One angle I came across whilst considering the Loft Space was the Made do and mend campaign from after the war..  The ethos now is slightly different but in essence the principles are the same: upcycling, swishing and customising old/ vintage clothing.



Make Do And Mend was published in the UK in 1943, by the Ministry of Information, at a time when food and clothes were rationed. The Make Do And Mend slogan summed up British life perfectly: every citizen was permitted one egg a week, a modest cube of cheese and unlimited bread and vegetables. Coupons for clothes were cut from allowance books; enterprising women supplemented these rations with garments cut from curtains, and kohl pencil lines up the backs of their legs, to look like stockings.

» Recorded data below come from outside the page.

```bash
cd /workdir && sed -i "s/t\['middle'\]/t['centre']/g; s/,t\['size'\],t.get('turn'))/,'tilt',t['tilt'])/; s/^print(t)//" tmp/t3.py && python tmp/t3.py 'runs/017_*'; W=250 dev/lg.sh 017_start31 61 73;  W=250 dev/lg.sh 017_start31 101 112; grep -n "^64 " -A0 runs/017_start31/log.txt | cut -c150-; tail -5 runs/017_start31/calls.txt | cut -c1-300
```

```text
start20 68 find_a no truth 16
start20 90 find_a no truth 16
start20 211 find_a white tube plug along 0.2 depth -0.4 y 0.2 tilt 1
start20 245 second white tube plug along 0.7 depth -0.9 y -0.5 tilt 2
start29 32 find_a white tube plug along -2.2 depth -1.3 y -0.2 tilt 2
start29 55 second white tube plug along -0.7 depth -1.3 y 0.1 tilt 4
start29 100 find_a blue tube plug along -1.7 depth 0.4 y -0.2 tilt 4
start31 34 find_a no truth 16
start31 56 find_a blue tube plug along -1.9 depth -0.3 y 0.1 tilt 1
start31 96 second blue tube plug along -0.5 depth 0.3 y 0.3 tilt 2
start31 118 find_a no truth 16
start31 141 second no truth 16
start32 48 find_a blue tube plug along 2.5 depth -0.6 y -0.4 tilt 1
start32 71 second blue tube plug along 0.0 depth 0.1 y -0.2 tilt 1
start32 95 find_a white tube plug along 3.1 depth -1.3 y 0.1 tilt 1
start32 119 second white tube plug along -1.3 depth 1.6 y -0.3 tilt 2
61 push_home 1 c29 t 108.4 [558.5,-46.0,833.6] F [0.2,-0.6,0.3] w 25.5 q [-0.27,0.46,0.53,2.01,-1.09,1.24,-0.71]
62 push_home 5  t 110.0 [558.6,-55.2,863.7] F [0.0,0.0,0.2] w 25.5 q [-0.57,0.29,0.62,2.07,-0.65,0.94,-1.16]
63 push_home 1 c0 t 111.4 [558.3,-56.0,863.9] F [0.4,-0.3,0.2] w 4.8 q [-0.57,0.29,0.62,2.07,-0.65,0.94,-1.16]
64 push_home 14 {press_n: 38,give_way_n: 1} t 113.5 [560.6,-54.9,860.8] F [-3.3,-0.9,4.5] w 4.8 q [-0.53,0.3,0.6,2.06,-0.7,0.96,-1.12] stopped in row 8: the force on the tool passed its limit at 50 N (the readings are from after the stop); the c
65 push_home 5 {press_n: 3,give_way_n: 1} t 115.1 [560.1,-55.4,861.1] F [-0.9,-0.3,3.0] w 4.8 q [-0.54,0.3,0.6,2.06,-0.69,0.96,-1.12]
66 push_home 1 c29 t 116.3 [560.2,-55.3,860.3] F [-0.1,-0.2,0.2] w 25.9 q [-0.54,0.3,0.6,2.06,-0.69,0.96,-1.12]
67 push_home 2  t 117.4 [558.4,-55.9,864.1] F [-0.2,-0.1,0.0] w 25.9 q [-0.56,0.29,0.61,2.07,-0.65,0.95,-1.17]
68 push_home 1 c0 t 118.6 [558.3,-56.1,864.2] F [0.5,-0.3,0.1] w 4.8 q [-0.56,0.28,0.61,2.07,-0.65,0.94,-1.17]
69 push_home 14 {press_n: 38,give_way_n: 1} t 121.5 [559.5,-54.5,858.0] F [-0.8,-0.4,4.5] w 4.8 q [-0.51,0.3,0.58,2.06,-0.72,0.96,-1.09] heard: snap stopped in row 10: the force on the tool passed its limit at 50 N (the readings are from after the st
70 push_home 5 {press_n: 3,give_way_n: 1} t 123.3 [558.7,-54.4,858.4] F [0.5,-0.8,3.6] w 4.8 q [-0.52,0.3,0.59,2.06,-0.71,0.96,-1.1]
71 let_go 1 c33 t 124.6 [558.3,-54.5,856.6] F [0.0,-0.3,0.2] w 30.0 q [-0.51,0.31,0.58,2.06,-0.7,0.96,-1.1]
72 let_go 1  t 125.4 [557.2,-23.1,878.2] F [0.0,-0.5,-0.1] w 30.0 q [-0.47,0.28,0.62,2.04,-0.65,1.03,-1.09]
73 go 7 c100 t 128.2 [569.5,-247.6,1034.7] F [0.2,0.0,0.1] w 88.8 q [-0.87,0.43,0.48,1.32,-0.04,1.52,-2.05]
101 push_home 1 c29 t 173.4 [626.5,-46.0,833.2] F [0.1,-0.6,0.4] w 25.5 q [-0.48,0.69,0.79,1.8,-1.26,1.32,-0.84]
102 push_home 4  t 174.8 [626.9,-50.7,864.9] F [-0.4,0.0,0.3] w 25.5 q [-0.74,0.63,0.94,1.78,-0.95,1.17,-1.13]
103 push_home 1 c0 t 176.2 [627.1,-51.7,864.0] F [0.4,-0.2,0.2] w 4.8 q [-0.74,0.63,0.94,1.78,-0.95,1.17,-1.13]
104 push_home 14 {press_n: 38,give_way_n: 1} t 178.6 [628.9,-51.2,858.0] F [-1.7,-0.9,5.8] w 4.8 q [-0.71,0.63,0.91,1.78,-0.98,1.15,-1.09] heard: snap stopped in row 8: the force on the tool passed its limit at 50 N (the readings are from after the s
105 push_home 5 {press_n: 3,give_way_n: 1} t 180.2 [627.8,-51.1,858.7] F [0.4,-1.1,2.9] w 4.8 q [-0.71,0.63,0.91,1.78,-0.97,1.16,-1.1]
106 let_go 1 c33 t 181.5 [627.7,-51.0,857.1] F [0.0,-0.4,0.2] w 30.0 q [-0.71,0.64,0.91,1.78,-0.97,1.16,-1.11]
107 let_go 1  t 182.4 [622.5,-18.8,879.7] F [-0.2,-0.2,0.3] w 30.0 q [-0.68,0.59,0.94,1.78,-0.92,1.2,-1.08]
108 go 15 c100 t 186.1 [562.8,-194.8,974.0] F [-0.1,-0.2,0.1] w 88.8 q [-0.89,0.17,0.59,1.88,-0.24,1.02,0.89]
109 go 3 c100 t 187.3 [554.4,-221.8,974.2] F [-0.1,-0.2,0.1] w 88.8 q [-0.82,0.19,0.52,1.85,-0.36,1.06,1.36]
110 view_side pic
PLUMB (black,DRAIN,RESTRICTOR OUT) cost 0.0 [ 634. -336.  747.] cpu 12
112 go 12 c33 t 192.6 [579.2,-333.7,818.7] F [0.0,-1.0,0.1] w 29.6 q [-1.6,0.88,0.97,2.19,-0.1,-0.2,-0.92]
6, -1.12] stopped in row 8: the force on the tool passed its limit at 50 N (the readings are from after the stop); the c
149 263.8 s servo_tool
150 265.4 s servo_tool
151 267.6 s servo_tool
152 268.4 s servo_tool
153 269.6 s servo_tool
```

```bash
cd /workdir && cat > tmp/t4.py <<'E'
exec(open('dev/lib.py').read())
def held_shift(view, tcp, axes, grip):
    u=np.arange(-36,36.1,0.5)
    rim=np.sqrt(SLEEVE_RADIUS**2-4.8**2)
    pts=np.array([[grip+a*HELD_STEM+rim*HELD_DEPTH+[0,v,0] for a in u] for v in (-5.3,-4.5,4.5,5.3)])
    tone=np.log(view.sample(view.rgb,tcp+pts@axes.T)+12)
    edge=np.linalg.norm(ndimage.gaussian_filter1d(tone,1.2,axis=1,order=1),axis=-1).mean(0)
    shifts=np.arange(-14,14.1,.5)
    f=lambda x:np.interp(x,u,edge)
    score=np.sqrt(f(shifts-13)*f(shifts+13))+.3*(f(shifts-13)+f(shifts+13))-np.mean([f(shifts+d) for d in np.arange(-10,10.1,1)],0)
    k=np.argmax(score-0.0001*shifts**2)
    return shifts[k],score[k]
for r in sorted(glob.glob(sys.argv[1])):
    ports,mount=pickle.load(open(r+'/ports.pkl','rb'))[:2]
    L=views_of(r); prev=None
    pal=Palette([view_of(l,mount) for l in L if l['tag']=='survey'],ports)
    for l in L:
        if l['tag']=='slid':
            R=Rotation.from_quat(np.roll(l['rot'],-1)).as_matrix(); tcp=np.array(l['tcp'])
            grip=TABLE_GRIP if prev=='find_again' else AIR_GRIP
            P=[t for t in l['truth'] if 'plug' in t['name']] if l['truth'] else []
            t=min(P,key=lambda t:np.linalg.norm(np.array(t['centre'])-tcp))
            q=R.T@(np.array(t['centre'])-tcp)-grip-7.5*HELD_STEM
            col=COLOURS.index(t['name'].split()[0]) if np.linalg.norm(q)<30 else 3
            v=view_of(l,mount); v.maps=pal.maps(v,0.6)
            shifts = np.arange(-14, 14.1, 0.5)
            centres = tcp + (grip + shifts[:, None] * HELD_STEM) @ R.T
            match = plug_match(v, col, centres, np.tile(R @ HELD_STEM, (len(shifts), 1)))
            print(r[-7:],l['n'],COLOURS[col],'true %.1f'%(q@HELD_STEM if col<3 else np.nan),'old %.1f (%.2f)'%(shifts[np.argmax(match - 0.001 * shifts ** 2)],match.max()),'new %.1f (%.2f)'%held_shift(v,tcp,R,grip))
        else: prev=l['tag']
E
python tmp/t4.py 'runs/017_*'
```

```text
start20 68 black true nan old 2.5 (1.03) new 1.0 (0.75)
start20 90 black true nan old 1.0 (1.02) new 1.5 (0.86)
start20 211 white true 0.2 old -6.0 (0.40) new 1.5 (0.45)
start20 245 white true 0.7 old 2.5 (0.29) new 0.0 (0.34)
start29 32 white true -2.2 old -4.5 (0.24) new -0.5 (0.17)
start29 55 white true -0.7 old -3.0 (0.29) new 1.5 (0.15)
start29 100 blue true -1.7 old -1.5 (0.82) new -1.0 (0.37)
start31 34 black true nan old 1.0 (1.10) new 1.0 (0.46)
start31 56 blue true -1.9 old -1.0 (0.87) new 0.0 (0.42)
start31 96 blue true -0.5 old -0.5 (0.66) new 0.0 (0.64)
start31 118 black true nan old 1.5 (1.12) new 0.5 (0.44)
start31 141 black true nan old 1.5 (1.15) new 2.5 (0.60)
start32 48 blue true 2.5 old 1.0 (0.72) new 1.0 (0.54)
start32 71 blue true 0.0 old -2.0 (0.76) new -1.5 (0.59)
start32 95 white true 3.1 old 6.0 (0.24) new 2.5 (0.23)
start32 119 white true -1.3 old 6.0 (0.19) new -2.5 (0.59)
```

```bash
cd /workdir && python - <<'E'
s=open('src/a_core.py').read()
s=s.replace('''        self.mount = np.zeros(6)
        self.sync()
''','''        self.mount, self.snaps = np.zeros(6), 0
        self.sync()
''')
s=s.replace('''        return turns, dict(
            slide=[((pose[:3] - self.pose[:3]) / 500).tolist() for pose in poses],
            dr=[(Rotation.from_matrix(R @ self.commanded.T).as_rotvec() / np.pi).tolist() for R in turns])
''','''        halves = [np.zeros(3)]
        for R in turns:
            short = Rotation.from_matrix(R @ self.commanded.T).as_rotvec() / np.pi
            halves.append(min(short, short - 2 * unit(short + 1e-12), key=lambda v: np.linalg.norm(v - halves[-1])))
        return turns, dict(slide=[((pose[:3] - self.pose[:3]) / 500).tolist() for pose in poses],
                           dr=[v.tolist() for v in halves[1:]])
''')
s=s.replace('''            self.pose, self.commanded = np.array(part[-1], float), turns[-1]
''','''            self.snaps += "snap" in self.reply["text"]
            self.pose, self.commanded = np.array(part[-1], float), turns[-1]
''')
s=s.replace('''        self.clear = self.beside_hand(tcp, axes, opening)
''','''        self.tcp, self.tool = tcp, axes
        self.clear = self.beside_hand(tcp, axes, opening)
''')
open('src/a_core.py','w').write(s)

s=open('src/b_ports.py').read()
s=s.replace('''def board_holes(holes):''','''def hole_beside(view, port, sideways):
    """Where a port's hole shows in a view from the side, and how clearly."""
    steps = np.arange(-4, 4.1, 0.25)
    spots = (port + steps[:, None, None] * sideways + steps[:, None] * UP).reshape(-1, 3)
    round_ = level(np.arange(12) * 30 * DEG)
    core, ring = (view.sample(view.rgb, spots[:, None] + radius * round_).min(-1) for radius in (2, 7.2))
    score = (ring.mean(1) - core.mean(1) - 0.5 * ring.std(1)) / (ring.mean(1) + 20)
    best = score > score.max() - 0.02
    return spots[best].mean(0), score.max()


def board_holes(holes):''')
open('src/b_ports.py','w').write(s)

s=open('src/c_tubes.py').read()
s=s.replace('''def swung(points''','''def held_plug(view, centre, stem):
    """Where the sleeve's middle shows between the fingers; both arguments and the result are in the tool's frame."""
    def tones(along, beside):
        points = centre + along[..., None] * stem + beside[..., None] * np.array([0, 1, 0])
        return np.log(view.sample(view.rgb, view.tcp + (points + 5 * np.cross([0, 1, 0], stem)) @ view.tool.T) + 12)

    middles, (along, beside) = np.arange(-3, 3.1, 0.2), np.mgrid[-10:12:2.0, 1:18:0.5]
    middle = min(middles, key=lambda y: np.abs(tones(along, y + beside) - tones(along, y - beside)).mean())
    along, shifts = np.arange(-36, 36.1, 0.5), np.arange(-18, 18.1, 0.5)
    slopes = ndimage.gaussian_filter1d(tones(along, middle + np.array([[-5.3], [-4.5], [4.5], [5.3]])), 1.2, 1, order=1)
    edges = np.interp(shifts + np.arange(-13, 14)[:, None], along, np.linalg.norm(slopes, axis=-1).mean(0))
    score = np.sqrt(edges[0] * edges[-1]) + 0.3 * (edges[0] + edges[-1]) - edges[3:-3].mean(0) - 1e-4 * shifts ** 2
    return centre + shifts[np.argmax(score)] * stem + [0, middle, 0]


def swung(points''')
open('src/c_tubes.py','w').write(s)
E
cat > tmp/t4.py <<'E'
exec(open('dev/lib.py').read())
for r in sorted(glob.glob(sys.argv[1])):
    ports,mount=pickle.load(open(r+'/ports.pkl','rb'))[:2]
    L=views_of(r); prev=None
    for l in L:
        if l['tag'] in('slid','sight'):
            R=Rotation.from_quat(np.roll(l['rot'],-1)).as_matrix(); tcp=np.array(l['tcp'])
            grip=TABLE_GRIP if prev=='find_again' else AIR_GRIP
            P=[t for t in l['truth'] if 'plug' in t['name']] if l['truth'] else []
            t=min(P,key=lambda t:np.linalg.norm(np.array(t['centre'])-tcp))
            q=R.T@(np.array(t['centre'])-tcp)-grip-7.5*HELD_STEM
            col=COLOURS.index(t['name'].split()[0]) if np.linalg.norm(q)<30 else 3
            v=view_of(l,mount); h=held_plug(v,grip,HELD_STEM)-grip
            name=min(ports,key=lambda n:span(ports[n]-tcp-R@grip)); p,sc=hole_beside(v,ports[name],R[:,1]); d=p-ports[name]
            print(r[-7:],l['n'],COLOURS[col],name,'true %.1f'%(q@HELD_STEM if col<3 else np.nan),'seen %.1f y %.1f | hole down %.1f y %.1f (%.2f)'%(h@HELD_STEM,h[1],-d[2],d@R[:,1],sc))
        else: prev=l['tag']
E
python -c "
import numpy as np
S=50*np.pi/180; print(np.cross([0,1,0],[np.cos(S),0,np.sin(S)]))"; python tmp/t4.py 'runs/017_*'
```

Their cookware was handed over to be turned into aeroplanes. (And if all this wasn’t bad enough, their towns and cities were being bombed at night.)
The frugal tradition promoted by Make Do and Mend continued beyond the Second World War and into the 1950s, when the Manchester Evening News published Take a Tip : a collection of readers’ money saving titbits.
It’s funny, isn’t it? These little booklets have been hanging around for decades, unwanted and unread, gathering dust in attics and mouldering on charity shop shelves while we’ve been out spending and splurging on overpriced frivolites and cheap tat.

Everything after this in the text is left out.